You know him for his delicious Butterworks yogurt. You might even know him as the man behind increased local grain products in Vermont — dry beans, oats, and the corn that makes the locally distilled Early Riser Corn Whiskey.
But what you can’t tell just from eating his delicious food, is that he’s an exceptional scholar, a persistent and optimistic farmer, and a remarkably generous soul. He honors all his mentors and collaborators, answers questions of the novice with earnest focus and delight, and is an inspiration to those who dream of farming for a living.

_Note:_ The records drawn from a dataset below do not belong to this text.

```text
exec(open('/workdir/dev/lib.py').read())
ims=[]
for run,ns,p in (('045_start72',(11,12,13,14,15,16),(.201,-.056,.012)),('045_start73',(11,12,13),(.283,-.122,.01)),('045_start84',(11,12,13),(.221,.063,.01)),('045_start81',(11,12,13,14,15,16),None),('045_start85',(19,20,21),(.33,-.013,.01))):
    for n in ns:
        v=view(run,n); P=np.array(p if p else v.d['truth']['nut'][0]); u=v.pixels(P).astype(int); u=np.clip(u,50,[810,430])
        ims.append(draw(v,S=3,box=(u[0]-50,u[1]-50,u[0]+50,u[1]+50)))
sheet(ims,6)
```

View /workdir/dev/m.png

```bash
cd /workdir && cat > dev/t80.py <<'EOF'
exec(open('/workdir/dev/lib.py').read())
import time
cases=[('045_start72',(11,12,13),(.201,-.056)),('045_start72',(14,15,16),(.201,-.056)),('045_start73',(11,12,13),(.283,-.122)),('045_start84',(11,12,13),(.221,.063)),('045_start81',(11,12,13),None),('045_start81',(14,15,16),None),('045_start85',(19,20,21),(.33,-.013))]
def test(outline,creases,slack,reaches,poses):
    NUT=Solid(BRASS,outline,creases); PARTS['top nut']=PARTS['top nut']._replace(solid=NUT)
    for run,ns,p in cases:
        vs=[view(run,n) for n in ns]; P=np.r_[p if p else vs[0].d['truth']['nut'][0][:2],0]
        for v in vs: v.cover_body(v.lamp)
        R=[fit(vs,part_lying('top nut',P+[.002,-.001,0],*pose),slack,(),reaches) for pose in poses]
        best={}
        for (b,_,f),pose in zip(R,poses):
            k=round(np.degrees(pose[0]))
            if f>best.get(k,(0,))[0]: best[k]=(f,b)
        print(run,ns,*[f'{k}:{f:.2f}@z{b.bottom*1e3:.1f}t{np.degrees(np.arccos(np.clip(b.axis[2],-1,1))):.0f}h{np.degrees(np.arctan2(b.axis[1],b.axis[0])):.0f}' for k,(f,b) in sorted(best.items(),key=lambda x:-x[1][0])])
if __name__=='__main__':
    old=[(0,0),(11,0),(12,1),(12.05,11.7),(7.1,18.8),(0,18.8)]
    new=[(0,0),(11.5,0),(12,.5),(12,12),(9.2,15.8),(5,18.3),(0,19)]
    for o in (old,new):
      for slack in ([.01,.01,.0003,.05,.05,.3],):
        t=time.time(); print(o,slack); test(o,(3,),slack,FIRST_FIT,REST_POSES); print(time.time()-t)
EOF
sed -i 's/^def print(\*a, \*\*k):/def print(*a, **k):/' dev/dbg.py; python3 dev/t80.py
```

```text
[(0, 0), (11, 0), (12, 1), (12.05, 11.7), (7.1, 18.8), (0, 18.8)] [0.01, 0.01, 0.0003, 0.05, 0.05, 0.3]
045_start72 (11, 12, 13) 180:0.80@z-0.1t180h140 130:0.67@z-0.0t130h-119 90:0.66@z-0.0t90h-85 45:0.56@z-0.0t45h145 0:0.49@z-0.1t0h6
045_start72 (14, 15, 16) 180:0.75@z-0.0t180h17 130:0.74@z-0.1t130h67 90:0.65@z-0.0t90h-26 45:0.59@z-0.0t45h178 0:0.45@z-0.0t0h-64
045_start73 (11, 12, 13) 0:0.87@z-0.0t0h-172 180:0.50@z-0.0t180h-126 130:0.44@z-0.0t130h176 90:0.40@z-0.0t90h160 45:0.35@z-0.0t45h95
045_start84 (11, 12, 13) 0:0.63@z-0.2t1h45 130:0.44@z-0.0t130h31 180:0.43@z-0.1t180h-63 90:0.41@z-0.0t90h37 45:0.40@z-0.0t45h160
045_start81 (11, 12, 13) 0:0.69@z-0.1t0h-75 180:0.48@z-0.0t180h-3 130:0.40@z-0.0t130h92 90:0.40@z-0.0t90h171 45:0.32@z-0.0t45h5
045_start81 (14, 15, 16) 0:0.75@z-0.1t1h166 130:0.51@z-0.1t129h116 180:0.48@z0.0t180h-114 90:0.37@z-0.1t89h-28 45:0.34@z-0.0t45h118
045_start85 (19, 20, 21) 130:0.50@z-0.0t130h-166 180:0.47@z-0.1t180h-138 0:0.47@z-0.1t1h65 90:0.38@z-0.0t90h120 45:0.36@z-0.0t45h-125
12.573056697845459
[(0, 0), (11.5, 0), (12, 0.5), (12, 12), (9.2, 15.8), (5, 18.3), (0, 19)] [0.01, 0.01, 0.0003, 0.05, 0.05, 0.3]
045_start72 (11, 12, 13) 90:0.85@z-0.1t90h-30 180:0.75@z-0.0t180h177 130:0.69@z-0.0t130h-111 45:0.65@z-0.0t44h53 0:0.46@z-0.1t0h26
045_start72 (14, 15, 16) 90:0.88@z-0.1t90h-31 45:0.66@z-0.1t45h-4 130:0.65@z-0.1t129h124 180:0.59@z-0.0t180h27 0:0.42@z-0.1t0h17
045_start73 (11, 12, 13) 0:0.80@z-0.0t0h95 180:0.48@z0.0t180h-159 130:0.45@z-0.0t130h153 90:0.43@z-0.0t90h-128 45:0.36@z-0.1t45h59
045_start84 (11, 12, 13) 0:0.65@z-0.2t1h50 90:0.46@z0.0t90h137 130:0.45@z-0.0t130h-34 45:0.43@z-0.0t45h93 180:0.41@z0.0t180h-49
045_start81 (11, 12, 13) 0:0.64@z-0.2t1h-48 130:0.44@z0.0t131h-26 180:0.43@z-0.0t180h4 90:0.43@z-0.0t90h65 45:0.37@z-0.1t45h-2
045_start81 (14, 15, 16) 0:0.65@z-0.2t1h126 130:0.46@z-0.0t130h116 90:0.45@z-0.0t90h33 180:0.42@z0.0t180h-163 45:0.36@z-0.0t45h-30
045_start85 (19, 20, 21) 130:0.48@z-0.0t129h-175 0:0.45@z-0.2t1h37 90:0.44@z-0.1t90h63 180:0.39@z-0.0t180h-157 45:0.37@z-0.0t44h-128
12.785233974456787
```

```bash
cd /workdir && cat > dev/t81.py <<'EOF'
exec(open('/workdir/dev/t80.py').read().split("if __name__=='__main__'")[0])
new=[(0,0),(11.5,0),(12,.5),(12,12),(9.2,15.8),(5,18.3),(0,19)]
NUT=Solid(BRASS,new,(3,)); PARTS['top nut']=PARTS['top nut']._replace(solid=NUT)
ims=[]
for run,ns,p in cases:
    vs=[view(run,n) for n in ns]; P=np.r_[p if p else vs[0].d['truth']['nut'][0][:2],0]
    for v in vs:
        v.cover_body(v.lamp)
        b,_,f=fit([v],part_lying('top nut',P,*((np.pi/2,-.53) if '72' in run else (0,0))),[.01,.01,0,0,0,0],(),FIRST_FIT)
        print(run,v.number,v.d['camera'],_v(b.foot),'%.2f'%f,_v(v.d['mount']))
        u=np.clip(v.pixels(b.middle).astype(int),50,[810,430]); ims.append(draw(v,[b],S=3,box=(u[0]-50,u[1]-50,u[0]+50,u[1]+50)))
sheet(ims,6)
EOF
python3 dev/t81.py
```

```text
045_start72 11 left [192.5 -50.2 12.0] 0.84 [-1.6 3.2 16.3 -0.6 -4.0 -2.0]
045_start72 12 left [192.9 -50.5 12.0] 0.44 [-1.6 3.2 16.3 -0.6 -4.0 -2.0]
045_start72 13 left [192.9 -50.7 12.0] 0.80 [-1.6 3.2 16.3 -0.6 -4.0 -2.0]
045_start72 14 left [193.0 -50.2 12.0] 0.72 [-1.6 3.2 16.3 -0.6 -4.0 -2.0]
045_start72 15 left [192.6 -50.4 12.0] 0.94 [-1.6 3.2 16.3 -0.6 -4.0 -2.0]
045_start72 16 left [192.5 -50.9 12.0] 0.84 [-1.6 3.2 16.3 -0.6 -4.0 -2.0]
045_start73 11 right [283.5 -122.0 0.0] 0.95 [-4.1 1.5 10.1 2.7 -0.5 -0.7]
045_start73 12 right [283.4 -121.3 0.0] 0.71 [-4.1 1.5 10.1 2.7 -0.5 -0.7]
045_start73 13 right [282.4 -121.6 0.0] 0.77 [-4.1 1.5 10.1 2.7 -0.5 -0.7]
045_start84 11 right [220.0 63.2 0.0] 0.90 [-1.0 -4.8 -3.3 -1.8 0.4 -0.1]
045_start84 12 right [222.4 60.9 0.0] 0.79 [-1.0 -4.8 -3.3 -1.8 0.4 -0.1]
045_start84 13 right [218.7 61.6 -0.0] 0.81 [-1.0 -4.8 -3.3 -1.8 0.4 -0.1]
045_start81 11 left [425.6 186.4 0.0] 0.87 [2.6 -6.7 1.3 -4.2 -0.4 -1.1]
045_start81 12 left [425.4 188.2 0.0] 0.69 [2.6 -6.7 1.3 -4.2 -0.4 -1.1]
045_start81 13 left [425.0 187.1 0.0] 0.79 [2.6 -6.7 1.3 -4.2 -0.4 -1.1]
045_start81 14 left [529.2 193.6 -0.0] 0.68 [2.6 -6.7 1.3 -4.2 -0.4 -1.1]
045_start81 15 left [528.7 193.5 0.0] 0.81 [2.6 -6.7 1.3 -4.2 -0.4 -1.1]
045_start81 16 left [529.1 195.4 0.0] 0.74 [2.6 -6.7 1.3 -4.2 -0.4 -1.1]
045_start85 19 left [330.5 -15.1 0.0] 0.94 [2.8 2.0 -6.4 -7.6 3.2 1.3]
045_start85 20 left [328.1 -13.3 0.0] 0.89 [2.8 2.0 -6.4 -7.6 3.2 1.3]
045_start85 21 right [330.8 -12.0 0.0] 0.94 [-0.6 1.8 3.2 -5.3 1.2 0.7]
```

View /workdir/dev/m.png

From a Few Cows to Farming for a Living
Butterworks Farm was started by Jack and Anne Lazor in 1979 with a few cows and yogurt prepared on their woodstove. Even though much has changed in the decades since their humble and adventurous beginnings, a deep reverence for the land holds true. He now farms hundreds of acres in pasture or grain crops and has ventured from stovetop production to over 9,000 quarts of yogurt a week and a myriad of other dairy and grain products. Yet with all the growth of the business and passage of time, his organic farming ethics, emphasis on soil health, and deep beliefs in local food systems remains strong.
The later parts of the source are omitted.